This is all the more singular from the fact that nothing within the limits of human probability save the supreme genius and individual capacity of this Englishman and this Anglo-Irishman could possibly have stemmed the tide of Napoleonic conquest.
As I have pointed out in another of these sketches, the last decade but one of the eighteenth century was one of disaster and degradation for this country both at home and abroad. The national strength was sapped by corruption, and the national spirit was daunted by defeat.
The history of the next thirty or forty years distinctly shows that we had but one Nelson at sea, and but one Wellington on land. If they had been born a quarter of a century later, or even if they had not both come into the world about the same time as their mighty antagonist, the map of Europe would certainly be very different to what it is to-day, and it is also fairly safe to say that the map of the world would not now show nearly as much red as it does.
Arthur Wellesley, like certain others of our Empire-Makers who will be remembered, was a delicate, weakly boy and also, curiously enough, a dunce at school. As far as we know he was first sent to a school at Chelsea, whence in due course he went to Eton. Now there came a time when Eton was very proud indeed of being his Alma-Mater; but when she came to look back to see if she could remember anything about him she found that his career was absolutely undistinguished.
There was only one incident in it all that any one remembered, and that was a fight that he had had with one Bob or “Bobus” Smith, of whom also nothing is known save the fact that he had a brother who was afterwards known to the world as Sydney Smith—not the defender of Acre, but the clerical humourist who divided the human race into three sexes: Men, women, and curates.

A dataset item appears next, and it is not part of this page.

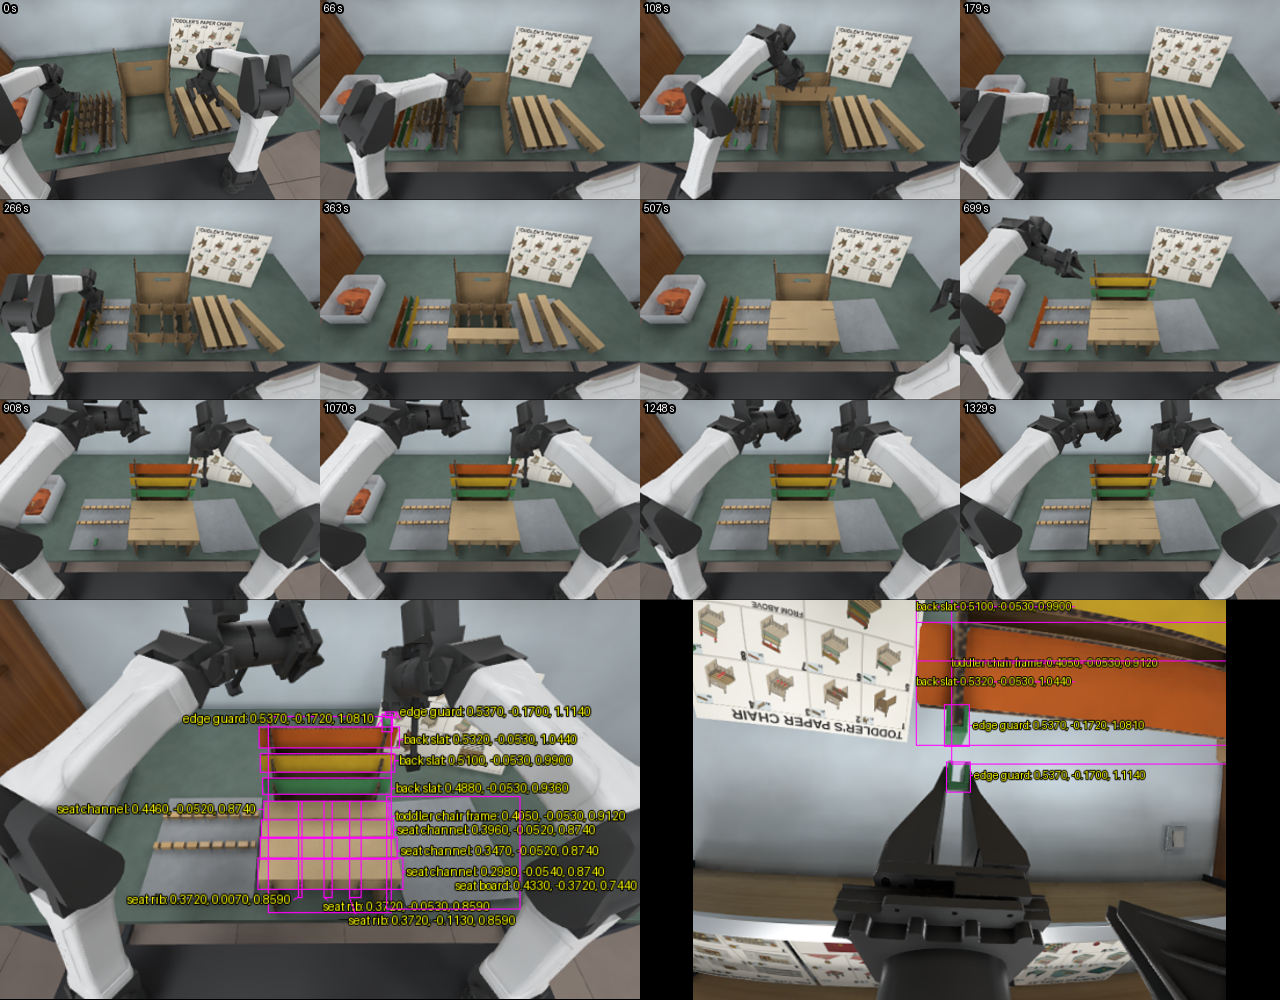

It would seem that he was all along intended for the army, for when his undistinguished career at Eton had closed he went to a French military school at Angers, somewhere about the same time that a certain young cadet of Artillery was beginning to learn his business in Toulon. Here, again, we get very dim glimpses of the future conqueror, Empire-Maker, and preserver. One of them, however, is fairly distinct. He had a little terrier called Vick to which he was a great deal more attentive than he was to his studies and which repaid his attention by constant and unswerving devotion.
When he left Angers is not known to a year or so, but in 1787 we come across something definite, for in this year Arthur Wesley, as he still spelt himself, was gazetted as ensign to His Majesty’s 73rd Regiment of Foot.
He now stood on the lowest of the gentlemanly rungs of the military ladder and his upward progress was for a time somewhat bewildering. Those were the days when money and social and political influence, which came to about the same thing, did everything in the Army, the Navy, the Church, and everywhere else, and, curiously enough, this apparently absurd system produced the finest array of soldiers and sailors that has ever adorned the annals of our empire. There are, indeed, certain blasphemers who venture to suggest that it worked quite as well as our much-boasted compound of mechanical cramming and competitive examination does now.
But, be this as it may, Arthur Wesley’s first steps up the ladder were distinctly erratic. First he became a lieutenant of the 76th and 41st, then a sub. in the 12th Light Dragoons, then a captain in the 58th Foot, then captain of the 18th Light Dragoons, and so on till by the autumn of 1793, when he had reached the mature age of twenty-four, he was gazetted lieutenant-colonel of the 33rd Foot.
There were two reasons for this rapid promotion. The first undoubtedly is the fact that his elder brother Richard was now Earl of Mornington and a wealthy man and a social power to boot. The second, as Mr. George Hooper in his excellent biography suggests, is probably the perception by his brother of qualities which so far nobody else had discovered.